Showing posts with label bastards. Show all posts
Showing posts with label bastards. Show all posts

Wednesday, 1 July 2009

Found

A l'Oréal Shocking Volume Waterproof Moisturizer thingy. Not exactly lost, more thrown from a car window by its owner because it was empty, in a stunning display of public citizenship.

I'm at a staff research conference this morning, in the Lighthouse cinema. I'm on first, which at least gets the boring stuff out of the way. We're already running late - one of the three organisers has arrived, only 20 minutes late.

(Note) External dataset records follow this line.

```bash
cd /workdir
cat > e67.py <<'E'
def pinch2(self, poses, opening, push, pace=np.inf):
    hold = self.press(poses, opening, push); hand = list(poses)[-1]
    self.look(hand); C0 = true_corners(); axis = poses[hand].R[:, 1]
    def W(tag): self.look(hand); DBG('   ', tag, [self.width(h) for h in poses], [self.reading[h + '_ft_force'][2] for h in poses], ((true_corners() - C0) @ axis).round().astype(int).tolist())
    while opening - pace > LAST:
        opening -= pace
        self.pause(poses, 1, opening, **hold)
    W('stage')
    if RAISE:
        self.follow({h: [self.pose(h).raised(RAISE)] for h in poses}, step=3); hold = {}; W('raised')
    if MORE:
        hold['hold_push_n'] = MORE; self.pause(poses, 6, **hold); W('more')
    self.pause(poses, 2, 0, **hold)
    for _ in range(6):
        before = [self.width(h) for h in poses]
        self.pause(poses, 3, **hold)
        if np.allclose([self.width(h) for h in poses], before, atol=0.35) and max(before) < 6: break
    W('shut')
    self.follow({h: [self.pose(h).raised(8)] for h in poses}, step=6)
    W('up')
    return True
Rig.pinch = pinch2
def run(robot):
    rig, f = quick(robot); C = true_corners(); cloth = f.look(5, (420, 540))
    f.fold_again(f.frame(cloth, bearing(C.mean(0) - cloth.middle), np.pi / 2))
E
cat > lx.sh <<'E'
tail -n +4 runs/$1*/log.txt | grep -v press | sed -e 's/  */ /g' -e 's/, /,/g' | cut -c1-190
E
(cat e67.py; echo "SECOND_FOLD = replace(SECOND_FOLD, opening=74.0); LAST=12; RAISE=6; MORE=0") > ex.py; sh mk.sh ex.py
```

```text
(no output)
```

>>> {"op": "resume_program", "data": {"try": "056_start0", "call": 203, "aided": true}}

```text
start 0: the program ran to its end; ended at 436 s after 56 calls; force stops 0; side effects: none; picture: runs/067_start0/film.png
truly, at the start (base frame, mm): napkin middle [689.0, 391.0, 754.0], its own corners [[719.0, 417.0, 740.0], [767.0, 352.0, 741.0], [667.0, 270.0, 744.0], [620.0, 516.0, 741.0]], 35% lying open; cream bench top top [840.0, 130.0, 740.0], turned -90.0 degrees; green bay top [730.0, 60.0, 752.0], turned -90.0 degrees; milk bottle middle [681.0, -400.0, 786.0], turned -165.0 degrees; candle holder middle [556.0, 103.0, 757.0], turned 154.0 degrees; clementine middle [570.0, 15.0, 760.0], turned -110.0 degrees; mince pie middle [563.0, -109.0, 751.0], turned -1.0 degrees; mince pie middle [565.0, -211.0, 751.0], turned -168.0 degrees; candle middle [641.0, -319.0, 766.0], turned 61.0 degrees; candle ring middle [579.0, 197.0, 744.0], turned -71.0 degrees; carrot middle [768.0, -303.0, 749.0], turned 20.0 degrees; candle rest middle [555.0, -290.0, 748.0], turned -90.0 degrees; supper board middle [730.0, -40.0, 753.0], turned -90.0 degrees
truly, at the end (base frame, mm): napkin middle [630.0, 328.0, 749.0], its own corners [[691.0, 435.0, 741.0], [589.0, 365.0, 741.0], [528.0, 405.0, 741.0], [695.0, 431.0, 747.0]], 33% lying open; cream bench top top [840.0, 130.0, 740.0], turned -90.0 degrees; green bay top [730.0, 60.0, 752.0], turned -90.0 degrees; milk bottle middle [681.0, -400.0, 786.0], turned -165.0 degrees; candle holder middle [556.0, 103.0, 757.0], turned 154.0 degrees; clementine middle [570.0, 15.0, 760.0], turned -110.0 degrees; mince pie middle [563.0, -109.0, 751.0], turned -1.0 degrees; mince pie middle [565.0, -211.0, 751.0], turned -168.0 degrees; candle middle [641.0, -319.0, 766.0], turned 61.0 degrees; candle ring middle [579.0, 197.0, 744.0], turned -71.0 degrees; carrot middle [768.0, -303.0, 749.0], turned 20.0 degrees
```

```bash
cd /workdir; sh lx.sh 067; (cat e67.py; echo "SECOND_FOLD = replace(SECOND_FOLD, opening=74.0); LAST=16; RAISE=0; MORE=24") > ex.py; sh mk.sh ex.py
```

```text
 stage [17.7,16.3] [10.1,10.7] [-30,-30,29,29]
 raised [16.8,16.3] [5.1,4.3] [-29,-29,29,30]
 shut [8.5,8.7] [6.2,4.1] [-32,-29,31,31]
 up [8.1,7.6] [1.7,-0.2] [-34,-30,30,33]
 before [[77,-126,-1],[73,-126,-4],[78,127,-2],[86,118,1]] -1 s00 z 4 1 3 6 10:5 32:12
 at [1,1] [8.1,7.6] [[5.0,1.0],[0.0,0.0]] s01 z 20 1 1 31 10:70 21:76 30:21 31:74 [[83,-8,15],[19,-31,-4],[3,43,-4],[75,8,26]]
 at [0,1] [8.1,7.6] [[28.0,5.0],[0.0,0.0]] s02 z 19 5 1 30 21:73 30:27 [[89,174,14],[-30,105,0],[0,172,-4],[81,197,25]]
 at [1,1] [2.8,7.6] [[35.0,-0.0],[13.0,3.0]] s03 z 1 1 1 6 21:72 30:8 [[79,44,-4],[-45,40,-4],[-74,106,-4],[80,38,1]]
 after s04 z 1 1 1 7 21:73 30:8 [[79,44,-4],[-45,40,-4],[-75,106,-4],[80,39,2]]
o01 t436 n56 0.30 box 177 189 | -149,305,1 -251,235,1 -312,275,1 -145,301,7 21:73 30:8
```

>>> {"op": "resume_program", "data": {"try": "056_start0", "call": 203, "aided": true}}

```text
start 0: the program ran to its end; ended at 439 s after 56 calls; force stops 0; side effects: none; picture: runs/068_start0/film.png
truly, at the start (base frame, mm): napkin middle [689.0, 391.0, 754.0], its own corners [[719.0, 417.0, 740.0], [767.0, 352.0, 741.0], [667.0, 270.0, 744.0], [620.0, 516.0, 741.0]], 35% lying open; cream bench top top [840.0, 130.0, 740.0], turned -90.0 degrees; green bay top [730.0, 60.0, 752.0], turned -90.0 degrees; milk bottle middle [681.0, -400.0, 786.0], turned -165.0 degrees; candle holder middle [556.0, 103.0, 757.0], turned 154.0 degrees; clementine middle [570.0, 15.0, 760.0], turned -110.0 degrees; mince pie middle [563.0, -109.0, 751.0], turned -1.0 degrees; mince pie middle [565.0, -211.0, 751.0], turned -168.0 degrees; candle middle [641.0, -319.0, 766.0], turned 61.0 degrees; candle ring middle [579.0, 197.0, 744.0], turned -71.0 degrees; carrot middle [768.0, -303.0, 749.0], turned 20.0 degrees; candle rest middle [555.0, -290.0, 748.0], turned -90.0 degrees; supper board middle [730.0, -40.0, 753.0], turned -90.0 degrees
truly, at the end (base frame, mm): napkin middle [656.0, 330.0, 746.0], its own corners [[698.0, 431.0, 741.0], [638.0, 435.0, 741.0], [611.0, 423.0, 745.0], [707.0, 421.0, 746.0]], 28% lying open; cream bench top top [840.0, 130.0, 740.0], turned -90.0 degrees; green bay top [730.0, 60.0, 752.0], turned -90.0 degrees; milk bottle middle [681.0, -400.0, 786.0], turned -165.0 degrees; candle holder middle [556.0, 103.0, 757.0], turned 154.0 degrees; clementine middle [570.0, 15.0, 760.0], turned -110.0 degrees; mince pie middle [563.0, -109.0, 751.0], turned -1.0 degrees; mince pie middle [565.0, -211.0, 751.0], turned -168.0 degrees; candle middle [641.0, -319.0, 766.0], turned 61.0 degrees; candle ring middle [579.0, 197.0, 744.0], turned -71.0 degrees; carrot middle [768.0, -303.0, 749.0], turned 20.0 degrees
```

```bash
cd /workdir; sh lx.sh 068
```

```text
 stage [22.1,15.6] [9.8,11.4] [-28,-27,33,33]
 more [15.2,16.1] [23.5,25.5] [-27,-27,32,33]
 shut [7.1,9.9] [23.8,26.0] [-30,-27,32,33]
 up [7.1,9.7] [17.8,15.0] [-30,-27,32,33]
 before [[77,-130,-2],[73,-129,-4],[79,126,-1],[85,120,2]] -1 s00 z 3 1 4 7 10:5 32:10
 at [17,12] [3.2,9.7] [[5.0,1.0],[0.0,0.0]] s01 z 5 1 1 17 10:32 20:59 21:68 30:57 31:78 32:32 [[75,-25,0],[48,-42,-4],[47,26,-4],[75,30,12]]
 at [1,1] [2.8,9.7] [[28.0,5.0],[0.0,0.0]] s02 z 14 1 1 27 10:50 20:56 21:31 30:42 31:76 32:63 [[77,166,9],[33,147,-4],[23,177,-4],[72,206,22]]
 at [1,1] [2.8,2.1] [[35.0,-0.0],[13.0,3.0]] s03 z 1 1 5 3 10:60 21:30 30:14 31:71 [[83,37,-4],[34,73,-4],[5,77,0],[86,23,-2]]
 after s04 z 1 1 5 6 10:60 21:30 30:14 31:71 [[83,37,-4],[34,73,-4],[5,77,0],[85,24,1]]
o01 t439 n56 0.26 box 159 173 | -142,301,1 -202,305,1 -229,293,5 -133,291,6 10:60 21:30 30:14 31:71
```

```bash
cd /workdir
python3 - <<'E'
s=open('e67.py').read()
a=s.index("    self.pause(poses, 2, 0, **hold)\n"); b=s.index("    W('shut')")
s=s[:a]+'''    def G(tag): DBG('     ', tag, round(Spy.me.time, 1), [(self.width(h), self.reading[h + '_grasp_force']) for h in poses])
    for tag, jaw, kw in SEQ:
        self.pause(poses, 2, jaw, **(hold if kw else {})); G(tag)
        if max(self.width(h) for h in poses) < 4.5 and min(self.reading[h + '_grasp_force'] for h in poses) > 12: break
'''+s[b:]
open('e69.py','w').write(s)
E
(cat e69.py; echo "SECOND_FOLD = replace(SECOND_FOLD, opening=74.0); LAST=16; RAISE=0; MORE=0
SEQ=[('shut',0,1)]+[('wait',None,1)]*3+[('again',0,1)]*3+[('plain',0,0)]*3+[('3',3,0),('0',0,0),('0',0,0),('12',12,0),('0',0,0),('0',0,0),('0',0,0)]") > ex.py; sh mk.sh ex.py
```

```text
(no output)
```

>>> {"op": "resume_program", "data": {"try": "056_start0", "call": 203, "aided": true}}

I see the day as a trap. Our new management will be taking notes. Anyone conducting research which doesn't attract external funding will be sacked. Anyone think of ways to parlay Welsh literature into EU/corporate funding? I'm presenting on an untranslated 19th century Welsh clergyman and academic today. Try to restrain your excitement…

Wednesday, 21 January 2009

Tyburn Tree's too good for them

Cynical Ben, like me, opposes the use of capital punishment in the judicial process, but proposes death to anyone referring to the BBC as 'auntie'. I agree, but have a few more candidates for the list:

apostrophe offenders, people who oppose the licence fee but pay loads more to get 800 bum-achingly awful channels on Sky, Tories, Green Lantern doubters, climate-change deniers, mobile-phone bullies, 'Blue Badge Abusers' (as Half Man Half Biscuit have it), plagiarists, litterers, Jools Holland (I think it's posh-cool for Julian), people who think that they have the right to bore you at parties because they've taken some drugs, pheasant-kickers, 4x4 drivers, those who say 'bless', fashion magazines, DIY and house-sale programmes, fake doctor Gillian McKeith, Edward Stourton, soi-disant arts types who proudly profess their ignorance of science, the RCP and the Manifesto Club, repeaters of TV catchphrases, management, the cyclist who told me to fuck myself for walking on the pavement in front of him (he then knocked over a toddler), the Any Questions contributors, anybody concerned with the production, narration and consumption of police-propaganda 'reality' TV, local news scriptwriters, the Daily Mail, MELVYN BRAGG… and intolerant people.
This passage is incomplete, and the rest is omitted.